These extravagant words convey the impression that Nelly Custis, George Washington’s step-granddaughter, made on the distinguished architect of colonial America, Benjamin Latrobe, when he visited Mount Vernon in 1796. And he was not alone; the Polish Count Julien Niemcewitz, another guest at the Potomac estate at about the same time, called Nelly one of those celestial figures that nature produces only rarely, and insisted that she played, sang, and drew better than any woman in America “or even in Europe.” It is one of the small but touching ironies of history that this dazzling young lady, after a youth of extraordinary privilege and corresponding happiness, spent the latter part of her life as an embittered, unattractive matron in a state of constant complaint.
Nelly was the daughter of Martha Washington’s son from her previous marriage. However, the relationship between Nelly and George Washington was like that of father and daughter. Nelly’s real father, John Parke Custis, had died of fever after following Washington to Yorktown as a volunteer aide during the final stages of the Revolution. After their father’s death, Nelly, then aged two, and her six-month-old brother—who bore the impressive name of George Washington Parke Custis—went to live as permanent members of the Washington household. John Custis’ two older daughters stayed with their mother, Eleanor CaIvert Custis, who would later remarry and bear sixteen more children.

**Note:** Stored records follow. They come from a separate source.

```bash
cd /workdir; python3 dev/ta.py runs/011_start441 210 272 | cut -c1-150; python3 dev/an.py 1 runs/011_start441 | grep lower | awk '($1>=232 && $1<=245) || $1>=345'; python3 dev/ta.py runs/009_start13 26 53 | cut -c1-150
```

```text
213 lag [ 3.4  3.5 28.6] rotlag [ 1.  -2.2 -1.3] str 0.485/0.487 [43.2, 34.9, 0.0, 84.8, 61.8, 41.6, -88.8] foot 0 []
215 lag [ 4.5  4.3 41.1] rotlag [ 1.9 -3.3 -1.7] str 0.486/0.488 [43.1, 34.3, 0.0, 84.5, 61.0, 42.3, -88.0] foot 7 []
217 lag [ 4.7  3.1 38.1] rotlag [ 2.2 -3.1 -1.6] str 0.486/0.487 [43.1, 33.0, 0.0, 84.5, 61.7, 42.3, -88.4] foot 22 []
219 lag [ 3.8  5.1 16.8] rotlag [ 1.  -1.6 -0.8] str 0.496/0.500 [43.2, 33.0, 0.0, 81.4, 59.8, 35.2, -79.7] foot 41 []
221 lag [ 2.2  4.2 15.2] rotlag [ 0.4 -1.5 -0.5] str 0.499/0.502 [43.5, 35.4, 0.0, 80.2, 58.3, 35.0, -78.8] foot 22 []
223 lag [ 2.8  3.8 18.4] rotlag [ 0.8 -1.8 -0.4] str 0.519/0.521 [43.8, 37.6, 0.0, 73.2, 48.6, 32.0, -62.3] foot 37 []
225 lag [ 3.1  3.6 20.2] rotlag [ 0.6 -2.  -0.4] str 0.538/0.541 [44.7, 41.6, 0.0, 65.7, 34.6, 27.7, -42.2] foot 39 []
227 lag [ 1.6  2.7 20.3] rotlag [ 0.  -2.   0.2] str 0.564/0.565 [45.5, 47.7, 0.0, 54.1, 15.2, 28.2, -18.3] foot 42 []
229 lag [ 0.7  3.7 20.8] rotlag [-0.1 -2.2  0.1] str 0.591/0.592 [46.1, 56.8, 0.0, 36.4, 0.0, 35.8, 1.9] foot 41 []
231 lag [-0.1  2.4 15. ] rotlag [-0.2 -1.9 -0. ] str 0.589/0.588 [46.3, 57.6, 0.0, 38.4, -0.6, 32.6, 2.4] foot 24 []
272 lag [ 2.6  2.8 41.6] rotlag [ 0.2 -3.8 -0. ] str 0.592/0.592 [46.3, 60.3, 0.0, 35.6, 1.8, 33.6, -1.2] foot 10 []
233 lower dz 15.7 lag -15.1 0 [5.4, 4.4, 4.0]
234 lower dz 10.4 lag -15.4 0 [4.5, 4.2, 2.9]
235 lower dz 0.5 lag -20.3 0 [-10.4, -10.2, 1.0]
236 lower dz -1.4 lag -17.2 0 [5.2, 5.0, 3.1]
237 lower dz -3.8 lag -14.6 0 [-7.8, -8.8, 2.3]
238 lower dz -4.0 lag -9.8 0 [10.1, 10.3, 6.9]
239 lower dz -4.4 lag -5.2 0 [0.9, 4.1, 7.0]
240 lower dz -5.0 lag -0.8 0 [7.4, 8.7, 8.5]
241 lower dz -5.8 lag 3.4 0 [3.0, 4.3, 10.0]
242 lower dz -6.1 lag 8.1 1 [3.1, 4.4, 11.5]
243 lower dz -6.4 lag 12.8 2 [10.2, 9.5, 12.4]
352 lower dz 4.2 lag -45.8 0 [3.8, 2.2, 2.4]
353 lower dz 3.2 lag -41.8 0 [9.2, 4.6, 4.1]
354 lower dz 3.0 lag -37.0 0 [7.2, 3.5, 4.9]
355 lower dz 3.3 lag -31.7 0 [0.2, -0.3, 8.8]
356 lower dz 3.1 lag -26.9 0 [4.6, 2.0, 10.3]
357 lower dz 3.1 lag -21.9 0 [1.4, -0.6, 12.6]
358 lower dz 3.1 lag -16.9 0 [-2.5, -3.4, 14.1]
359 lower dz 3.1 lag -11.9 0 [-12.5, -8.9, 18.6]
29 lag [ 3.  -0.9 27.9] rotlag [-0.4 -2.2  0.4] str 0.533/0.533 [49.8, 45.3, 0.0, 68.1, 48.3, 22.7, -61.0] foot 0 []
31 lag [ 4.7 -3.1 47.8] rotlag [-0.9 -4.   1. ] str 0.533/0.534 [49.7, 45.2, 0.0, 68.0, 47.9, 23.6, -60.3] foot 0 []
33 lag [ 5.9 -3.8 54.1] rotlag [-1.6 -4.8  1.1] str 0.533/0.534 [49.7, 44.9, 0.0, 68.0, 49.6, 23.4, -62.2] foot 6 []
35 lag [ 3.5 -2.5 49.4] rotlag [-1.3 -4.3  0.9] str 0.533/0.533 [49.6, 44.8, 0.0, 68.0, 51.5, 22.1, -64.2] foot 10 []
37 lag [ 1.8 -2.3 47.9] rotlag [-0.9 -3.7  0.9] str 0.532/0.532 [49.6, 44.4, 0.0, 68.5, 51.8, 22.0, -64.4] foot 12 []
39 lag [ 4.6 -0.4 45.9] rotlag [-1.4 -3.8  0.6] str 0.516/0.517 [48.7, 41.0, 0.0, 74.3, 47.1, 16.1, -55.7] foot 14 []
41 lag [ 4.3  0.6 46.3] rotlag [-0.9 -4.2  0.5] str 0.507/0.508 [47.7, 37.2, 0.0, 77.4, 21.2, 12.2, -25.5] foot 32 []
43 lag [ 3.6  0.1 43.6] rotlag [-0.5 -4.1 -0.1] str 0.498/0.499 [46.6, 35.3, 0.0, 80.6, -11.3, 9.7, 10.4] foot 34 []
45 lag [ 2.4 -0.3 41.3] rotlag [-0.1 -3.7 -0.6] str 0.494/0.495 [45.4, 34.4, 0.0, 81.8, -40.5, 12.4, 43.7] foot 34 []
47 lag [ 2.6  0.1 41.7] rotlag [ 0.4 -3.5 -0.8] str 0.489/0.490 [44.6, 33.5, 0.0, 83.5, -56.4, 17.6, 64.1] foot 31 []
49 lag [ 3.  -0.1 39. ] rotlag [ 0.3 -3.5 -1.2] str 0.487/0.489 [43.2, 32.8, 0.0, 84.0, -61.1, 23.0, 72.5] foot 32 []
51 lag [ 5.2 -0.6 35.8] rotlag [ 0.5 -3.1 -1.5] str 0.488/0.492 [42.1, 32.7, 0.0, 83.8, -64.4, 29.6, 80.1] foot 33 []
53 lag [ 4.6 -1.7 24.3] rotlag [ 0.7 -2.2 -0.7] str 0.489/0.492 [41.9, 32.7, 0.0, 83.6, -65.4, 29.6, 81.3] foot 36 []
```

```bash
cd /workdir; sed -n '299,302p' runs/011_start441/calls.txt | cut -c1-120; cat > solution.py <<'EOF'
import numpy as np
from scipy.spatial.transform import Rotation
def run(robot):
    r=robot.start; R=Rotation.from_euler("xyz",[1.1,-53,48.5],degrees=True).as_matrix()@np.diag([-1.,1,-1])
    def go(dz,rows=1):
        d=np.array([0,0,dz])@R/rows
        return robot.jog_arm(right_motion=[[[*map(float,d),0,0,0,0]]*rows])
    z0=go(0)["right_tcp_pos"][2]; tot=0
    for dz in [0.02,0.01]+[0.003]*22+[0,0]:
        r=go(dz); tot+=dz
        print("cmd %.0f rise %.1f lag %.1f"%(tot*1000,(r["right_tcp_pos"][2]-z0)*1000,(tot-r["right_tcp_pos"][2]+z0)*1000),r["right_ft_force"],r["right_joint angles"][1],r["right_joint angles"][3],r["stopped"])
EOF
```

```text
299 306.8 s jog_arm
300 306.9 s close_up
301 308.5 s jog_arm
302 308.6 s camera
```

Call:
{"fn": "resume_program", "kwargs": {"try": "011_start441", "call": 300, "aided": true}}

Washington delighted in the care of his two grandchildren. Though constantly busy with his personal estate and the affairs of his country, he took the time personally to oversee the education and upbringing of the two young additions to his family. Late in 1785 he began to look for a person who could serve both as his secretary and as a tutor to the children. In one letter to an acquaintance in England he wrote, “I have a little boy something turned of four, and a girl of six years old living with me, for whom I want a Tutor. They are both promising children, the latter is a very fine one.” He sent out other inquiries, including one to Noah Webster, and by early February, 1786, he had temporarily hired William Shaw.
Shaw was soon replaced by Tobias Lear, a twenty-four-year-old Harvard graduate who had studied in Europe. Washington’s offer to Lear was tempting: “Mr. Lear, or any other who may come into my family in the blended characters of preceptor to the Children, and as a Clerk or private Secretary to me, will sit at my Table, will live as I live, will … be treated in every respect with civility, and proper attention.” Lear’s acceptance of these bright prospects began a relationship with the family that would last throughout Washington’s lifetime.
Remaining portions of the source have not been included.